This had been done for centuries by the chai-i-fa, or the draft service system. Villages were assigned as groups
of households, most typically as a unit of 110 households called a li. The li was then further
subdivided into 11 units of 10 households called a jia, according to their tax brackets being high,
middle, or low. Of those 11 jia, the richest was assigned by the census taker each decade as the administrative jia,
and each household took a one-year shift as the head of the li.
From the remaining 10 jia, they would likewise take one-year-long shifts as the levy labor unit for their li.
From Rui Huang, under the direction of the lead chief of the year, it performed the local tax collection and delivery, and met all material and labor requisitions on behalf of the entire Li. The other units paid
their regular taxes, but were not liable to service obligations that year. Thus, in a decennial period,
all households took a one-year turn at discharging their service obligations. After the 10-year cycle,
a new census was taken, and all Li Jia were reorganized in accordance with the changes that had occurred during the decade.
With certain variations, the wards and precincts in the cities were organized along similar lines.

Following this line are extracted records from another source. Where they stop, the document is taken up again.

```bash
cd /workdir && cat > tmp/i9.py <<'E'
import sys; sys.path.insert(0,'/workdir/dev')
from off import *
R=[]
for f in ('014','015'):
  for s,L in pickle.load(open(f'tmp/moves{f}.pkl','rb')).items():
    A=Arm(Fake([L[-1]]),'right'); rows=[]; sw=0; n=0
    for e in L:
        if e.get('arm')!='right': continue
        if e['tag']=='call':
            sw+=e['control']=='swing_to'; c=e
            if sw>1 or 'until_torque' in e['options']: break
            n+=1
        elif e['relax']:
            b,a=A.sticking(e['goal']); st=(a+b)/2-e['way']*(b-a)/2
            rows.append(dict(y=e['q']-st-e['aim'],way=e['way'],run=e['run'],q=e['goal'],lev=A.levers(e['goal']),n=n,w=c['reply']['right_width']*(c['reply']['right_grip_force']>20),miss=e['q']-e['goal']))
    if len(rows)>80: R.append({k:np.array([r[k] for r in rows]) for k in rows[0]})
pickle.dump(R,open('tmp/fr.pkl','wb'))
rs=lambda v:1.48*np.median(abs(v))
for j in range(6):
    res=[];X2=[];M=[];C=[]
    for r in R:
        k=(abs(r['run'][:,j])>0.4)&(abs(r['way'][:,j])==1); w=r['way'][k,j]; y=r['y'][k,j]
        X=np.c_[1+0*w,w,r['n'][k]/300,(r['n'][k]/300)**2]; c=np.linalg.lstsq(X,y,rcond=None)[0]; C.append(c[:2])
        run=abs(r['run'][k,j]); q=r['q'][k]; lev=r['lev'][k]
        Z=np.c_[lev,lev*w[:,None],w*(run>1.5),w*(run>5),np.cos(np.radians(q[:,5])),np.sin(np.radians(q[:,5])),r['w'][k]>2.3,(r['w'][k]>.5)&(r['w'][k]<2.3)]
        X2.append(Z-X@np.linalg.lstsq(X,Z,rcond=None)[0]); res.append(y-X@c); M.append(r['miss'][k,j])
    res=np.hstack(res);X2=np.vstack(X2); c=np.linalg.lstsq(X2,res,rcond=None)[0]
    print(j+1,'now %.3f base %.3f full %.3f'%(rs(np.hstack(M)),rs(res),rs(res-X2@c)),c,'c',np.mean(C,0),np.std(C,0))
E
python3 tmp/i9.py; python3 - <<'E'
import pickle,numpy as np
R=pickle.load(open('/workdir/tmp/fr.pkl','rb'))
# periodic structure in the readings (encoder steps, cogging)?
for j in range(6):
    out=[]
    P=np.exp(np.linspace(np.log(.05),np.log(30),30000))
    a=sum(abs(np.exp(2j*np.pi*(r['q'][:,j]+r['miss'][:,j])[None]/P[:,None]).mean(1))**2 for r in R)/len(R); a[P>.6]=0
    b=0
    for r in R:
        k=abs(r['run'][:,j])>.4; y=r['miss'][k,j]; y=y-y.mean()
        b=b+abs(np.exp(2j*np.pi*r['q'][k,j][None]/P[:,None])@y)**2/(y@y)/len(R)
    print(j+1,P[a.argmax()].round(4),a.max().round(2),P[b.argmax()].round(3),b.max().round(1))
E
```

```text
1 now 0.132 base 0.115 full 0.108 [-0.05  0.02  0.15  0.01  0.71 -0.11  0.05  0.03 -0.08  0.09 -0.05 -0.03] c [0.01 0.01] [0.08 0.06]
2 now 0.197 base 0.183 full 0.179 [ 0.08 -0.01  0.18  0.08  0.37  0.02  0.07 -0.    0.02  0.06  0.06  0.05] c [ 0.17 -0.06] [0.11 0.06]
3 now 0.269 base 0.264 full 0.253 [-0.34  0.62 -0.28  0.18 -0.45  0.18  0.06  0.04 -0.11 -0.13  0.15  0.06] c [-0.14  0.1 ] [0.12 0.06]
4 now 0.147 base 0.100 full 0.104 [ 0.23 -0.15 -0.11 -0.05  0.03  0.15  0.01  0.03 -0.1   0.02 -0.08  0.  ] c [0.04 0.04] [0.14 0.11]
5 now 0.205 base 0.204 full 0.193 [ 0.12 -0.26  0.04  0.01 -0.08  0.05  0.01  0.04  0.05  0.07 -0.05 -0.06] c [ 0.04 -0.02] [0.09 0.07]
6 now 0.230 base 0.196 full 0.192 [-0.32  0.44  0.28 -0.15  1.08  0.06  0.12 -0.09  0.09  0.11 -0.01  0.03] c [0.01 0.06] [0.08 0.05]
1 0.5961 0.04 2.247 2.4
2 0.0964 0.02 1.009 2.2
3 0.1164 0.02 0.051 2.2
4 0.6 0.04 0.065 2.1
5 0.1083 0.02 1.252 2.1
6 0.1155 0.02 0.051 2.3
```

Services rendered by the Jia called up for their year-long spate of duties could expect to perform tasks for the government,
such as providing office attendance for the administration, from the county all the way up to the imperial government, if necessary, in roles as varied as doormen, guards,
messengers, litter bearers, cooks, buglers, boatmen, patrolmen, jailers, stable grooms,
receiving men in warehouses, operators of canal watergates, and clerical assistants,
just to name a few. As I mentioned, this wasn't necessarily confined to
one's own home region, but instead wherever the government deemed a vacancy needed to be filled.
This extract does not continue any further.